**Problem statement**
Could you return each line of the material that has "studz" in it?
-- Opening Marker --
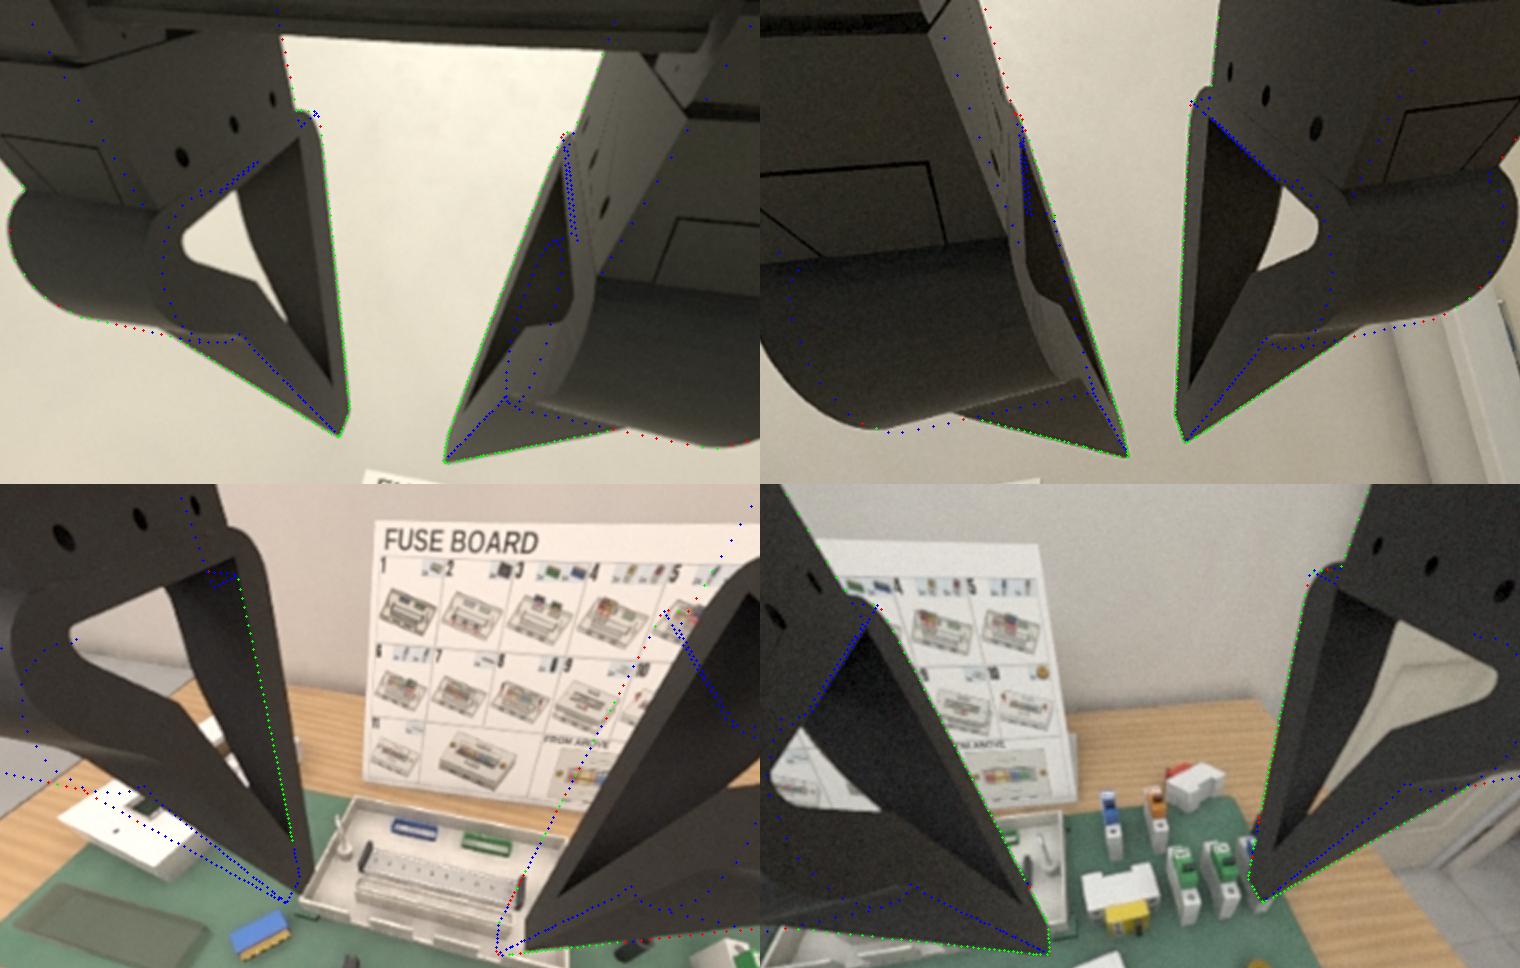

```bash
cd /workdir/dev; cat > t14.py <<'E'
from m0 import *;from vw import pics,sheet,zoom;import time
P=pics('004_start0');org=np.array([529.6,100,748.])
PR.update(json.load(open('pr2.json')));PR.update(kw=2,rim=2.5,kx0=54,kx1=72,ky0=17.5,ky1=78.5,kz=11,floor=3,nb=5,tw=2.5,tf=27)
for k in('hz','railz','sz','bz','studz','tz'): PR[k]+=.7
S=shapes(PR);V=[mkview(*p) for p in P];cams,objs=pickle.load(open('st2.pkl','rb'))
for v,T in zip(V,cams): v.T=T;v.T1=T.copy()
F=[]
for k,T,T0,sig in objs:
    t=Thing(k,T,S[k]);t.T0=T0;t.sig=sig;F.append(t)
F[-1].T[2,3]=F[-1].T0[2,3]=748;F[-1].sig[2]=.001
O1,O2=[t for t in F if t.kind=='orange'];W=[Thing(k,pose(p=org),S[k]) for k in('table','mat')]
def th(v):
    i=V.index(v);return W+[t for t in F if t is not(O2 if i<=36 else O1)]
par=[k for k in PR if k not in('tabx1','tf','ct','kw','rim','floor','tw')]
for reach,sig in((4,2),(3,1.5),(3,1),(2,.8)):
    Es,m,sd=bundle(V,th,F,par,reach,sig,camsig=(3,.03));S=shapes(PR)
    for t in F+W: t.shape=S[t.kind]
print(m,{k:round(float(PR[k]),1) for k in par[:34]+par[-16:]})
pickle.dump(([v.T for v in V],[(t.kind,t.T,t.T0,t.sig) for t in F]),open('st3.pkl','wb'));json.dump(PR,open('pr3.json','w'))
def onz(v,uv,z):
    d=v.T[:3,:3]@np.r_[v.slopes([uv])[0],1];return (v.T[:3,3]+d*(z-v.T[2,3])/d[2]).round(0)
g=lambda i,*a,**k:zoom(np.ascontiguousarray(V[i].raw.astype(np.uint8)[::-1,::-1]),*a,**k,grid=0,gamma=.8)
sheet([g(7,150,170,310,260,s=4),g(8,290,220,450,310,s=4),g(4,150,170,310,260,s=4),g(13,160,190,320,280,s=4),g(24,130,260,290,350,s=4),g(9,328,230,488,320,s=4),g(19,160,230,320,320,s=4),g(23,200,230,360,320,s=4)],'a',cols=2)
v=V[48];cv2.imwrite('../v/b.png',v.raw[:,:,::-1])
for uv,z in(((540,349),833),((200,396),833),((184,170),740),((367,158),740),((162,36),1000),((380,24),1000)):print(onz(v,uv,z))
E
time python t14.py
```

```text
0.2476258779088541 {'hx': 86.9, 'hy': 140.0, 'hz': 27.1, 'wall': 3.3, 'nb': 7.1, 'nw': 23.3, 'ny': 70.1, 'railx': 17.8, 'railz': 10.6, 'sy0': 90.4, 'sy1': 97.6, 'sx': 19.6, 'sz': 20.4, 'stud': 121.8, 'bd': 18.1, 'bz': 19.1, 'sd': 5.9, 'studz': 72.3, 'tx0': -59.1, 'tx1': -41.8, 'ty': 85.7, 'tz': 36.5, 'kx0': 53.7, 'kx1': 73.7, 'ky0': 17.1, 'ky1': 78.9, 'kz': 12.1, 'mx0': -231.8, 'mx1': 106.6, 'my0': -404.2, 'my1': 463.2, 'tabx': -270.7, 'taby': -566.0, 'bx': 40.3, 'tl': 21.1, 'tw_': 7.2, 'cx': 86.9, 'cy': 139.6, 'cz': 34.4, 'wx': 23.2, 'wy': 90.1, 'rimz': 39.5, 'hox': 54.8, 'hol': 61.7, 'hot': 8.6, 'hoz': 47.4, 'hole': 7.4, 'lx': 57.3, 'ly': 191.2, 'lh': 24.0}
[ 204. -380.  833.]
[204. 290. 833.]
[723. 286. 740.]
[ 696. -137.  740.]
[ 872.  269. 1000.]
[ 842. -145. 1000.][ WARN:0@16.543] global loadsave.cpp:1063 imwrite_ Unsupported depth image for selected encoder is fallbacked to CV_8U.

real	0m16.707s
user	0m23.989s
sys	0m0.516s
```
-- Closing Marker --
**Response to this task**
for k in('hz','railz','sz','bz','studz','tz'): PR[k]+=.7
0.2476258779088541 {'hx': 86.9, 'hy': 140.0, 'hz': 27.1, 'wall': 3.3, 'nb': 7.1, 'nw': 23.3, 'ny': 70.1, 'railx': 17.8, 'railz': 10.6, 'sy0': 90.4, 'sy1': 97.6, 'sx': 19.6, 'sz': 20.4, 'stud': 121.8, 'bd': 18.1, 'bz': 19.1, 'sd': 5.9, 'studz': 72.3, 'tx0': -59.1, 'tx1': -41.8, 'ty': 85.7, 'tz': 36.5, 'kx0': 53.7, 'kx1': 73.7, 'ky0': 17.1, 'ky1': 78.9, 'kz': 12.1, 'mx0': -231.8, 'mx1': 106.6, 'my0': -404.2, 'my1': 463.2, 'tabx': -270.7, 'taby': -566.0, 'bx': 40.3, 'tl': 21.1, 'tw_': 7.2, 'cx': 86.9, 'cy': 139.6, 'cz': 34.4, 'wx': 23.2, 'wy': 90.1, 'rimz': 39.5, 'hox': 54.8, 'hol': 61.7, 'hot': 8.6, 'hoz': 47.4, 'hole': 7.4, 'lx': 57.3, 'ly': 191.2, 'lh': 24.0}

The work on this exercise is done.